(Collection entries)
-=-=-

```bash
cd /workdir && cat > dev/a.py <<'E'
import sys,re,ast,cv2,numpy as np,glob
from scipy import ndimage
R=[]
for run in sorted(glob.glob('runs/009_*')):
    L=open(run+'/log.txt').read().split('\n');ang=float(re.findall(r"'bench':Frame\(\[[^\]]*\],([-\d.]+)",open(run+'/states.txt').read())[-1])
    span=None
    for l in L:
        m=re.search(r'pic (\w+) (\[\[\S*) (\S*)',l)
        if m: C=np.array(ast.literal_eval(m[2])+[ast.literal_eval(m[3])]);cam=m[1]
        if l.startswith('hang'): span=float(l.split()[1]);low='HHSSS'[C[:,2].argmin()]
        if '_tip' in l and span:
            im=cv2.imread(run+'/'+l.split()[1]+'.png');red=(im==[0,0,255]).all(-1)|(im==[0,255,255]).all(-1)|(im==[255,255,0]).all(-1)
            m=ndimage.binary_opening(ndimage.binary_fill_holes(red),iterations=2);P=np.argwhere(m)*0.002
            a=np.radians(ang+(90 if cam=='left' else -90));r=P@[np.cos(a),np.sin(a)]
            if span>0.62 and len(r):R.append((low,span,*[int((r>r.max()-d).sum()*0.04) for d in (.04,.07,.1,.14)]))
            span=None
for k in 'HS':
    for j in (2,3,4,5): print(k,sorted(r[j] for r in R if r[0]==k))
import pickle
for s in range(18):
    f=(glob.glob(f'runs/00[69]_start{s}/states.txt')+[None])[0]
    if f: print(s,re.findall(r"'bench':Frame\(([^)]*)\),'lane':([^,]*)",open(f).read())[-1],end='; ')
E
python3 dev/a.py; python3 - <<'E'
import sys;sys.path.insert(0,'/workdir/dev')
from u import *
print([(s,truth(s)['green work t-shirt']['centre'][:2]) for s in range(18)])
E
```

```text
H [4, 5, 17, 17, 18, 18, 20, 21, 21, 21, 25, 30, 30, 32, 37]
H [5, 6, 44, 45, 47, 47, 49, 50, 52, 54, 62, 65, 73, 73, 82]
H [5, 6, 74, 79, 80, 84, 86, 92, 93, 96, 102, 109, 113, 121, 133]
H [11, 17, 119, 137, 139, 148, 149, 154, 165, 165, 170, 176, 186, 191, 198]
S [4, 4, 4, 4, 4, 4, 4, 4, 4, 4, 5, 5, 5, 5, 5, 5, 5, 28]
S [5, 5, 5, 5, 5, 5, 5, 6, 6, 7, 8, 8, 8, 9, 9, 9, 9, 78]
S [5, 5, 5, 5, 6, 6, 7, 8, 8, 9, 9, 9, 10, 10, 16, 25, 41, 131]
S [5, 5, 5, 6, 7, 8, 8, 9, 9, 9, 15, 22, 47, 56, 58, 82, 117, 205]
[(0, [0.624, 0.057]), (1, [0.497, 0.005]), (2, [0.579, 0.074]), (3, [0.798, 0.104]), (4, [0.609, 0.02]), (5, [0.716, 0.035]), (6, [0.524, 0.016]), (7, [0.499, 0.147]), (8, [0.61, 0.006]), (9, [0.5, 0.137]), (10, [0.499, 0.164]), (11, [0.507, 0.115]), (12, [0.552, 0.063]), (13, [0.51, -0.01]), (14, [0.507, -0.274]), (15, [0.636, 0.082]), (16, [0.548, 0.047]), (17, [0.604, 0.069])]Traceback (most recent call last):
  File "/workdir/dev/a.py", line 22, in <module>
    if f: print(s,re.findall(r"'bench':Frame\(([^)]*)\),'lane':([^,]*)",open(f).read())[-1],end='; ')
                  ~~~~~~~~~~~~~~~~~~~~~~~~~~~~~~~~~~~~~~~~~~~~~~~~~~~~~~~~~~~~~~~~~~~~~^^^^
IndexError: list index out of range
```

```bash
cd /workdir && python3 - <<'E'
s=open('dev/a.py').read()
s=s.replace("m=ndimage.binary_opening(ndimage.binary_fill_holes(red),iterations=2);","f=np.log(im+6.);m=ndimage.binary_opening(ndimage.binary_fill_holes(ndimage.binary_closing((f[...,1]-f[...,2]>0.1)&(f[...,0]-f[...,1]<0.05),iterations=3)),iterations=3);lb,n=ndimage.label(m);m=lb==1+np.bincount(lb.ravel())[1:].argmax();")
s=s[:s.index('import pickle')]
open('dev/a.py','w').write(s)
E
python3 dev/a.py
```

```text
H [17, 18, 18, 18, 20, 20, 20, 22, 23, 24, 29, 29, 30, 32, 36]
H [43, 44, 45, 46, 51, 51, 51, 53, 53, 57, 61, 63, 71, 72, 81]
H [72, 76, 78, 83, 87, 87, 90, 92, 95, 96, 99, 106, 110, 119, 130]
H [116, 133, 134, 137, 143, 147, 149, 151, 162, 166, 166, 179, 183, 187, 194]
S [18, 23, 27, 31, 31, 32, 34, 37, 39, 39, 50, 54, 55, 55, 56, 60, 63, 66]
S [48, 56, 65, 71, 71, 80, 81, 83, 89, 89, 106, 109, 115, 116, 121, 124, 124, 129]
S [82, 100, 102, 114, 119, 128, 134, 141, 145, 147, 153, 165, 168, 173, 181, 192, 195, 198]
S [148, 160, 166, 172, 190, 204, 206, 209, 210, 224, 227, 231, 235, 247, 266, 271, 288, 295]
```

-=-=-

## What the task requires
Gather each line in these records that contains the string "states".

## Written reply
    L=open(run+'/log.txt').read().split('\n');ang=float(re.findall(r"'bench':Frame\(\[[^\]]*\],([-\d.]+)",open(run+'/states.txt').read())[-1])
    f=(glob.glob(f'runs/00[69]_start{s}/states.txt')+[None])[0]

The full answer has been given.